11.5.1 構築済み実行環境の切り替え手順の例

ここでは,1台のマシンに実行環境Aを構築し,実行環境Bにバージョンアップして動作検証したあと,実行環境Aに戻す手順を例に説明します。

各実行環境の設定内容の例を次の表に示します。

表11-5 各実行環境の設定内容の例

設定内容実行環境A実行環境B
退避環境の格納先/home/CosmiBackup
退避対象外のファイルの格納先/home/CosmiBackup/apsvAfiles/home/CosmiBackup/apsvBfiles
退避環境の識別子apsvAapsvB

実行環境の切り替え手順を次に示します。

  1. 実行環境Aを構築します。
    Application Serverをインストールして,環境設定を実施し,システムを構築します。
    実行環境Aが稼働可能状態となります。

    [図データ]

  2. 実行環境Aの退避対象外のファイルを任意の場所に格納します。
    ここでは,「/home/CosmiBackup/apsvAfiles」に格納します。退避対象外のファイルについては,「11.4.1 退避対象外のファイルの退避」を参照してください。
  3. 実行環境Aを退避するために必要なディスク容量を確認します。
    製品ごとに必要なディスク容量については,「11.4.2 ディスク容量の確認」を参照してください。
  4. cosmienvコマンドに引数-sを指定して,実行環境Aの退避環境を作成します。
    コマンドの入力例を次に示します。
    cosmienv -s -I apsvA -P /home/CosmiBackup
    退避環境作成時に退避されるファイルについては,「11.5.2 退避環境作成時に退避対象となるファイル」を参照してください。
    cosmienvコマンドを実行しても,実行環境Aは稼働可能状態のまま残ります。

    [図データ]

  5. 実行環境Bを構築します。
    実行環境Aにアップグレードインストールと環境設定を実施します。
    実行環境Bが稼働可能状態となり,実行環境Aは退避環境だけとなります。

    [図データ]

  6. 実行環境Bの退避対象外のファイルを任意の場所に格納します。
    ここでは,「/home/CosmiBackup/apsvBfiles」に格納します。退避対象外のファイルについては,「11.4.1 退避対象外のファイルの退避」を参照してください。
  7. 実行環境Bを退避するために必要なディスク容量を確認します。
    製品ごとに必要なディスク容量については,「11.4.2 ディスク容量の確認」を参照してください。
  8. cosmienvコマンドに引数-sを指定して,実行環境Bの退避環境を作成します。
    コマンドの入力例を次に示します。
    cosmienv -s -I apsvB -P /home/CosmiBackup
    退避環境作成時に退避されるファイルについては,「11.5.2 退避環境作成時に退避対象となるファイル」を参照してください。
    cosmienvコマンドを実行しても,実行環境Bは稼働可能状態のまま残ります。

    [図データ]

  9. 実行環境Bで動作検証をします。
  10. 実行環境B(Application Server)をアンインストールします。
  11. cosmienvコマンドに引数-rを指定して,実行環境Aに戻します。
    コマンドの入力例を次に示します。
    cosmienv -r -I apsvA
    実行環境Aが稼働可能状態となり,実行環境Bは退避環境だけとなります。

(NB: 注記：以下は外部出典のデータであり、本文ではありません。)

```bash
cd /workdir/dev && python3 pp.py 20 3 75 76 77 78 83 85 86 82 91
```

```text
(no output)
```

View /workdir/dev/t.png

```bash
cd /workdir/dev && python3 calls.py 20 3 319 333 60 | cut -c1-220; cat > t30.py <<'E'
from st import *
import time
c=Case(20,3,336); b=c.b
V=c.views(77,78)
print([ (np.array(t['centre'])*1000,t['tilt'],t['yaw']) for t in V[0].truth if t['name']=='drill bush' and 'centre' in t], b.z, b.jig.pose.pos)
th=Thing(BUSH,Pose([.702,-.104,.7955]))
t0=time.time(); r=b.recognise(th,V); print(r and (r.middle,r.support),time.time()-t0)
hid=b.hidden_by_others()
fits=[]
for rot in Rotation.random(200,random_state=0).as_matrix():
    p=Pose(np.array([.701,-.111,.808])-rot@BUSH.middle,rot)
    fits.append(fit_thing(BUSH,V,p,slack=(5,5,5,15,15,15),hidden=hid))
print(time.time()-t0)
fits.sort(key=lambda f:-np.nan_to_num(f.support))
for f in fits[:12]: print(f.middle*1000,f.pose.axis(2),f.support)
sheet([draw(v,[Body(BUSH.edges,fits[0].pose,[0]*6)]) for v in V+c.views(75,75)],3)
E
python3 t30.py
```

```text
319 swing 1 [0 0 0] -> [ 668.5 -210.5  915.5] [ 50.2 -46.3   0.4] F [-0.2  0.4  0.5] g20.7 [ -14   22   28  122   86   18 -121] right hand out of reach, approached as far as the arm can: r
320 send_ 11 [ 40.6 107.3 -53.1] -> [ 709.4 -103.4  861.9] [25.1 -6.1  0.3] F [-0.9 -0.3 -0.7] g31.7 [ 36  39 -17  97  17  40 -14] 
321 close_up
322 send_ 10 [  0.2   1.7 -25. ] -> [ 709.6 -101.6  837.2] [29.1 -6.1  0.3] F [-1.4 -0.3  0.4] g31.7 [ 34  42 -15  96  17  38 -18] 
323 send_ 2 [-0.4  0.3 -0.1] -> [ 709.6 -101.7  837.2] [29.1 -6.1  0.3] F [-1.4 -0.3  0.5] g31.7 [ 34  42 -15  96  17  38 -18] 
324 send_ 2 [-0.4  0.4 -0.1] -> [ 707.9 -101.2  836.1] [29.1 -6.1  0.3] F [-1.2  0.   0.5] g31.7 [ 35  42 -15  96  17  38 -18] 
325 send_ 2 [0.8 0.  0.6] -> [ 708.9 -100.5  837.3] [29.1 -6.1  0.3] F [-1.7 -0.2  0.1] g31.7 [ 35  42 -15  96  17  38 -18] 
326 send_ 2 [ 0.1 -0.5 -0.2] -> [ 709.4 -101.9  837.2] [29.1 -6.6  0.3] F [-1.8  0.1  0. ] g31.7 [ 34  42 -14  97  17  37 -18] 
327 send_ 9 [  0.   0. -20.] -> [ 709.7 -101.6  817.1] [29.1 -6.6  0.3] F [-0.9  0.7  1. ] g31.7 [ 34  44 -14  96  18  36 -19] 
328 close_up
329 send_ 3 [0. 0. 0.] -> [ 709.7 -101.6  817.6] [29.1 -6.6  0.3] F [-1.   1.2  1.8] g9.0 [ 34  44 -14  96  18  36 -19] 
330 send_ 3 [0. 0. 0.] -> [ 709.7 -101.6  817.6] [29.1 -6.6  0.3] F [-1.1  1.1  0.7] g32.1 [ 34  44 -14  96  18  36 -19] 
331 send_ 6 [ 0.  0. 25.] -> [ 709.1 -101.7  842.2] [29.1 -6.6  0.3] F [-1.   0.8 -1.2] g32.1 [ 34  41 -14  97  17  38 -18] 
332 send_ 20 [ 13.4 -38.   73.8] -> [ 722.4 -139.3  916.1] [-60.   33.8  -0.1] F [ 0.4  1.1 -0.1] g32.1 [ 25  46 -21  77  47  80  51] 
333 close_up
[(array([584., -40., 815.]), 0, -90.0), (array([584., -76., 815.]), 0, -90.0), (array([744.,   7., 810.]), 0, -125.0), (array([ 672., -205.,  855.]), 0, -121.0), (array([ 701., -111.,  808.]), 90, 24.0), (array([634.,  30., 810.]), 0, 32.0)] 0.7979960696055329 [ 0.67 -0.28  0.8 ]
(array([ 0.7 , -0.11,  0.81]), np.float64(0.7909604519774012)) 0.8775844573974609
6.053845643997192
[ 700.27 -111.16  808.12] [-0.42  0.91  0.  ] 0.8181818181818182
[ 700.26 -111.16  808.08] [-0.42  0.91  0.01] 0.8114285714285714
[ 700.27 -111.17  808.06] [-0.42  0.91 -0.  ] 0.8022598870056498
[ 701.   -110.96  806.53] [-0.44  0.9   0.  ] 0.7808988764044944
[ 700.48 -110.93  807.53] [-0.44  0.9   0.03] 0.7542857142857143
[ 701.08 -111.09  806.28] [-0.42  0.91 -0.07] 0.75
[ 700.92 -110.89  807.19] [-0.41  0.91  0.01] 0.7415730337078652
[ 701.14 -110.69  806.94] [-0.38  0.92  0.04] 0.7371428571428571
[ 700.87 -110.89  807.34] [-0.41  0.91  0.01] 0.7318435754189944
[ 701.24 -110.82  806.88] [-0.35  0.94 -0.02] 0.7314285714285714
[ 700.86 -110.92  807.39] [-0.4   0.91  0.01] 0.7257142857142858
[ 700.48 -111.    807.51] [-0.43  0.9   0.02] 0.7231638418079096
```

回復元の退避環境Aはそのまま残ります。

    [図データ]

  12. 手順2.で退避したファイルを該当個所(退避元ディレクトリ)に格納します。
    退避対象外のファイルを実行環境Aの退避元ディレクトリにそれぞれ格納します。

cosmienvコマンドの詳細については,マニュアル「Cosminexus アプリケーションサーバ リファレンス コマンド編」の「cosmienv(構築済み実行環境の退避,回復,削除,一覧出力)」を参照してください。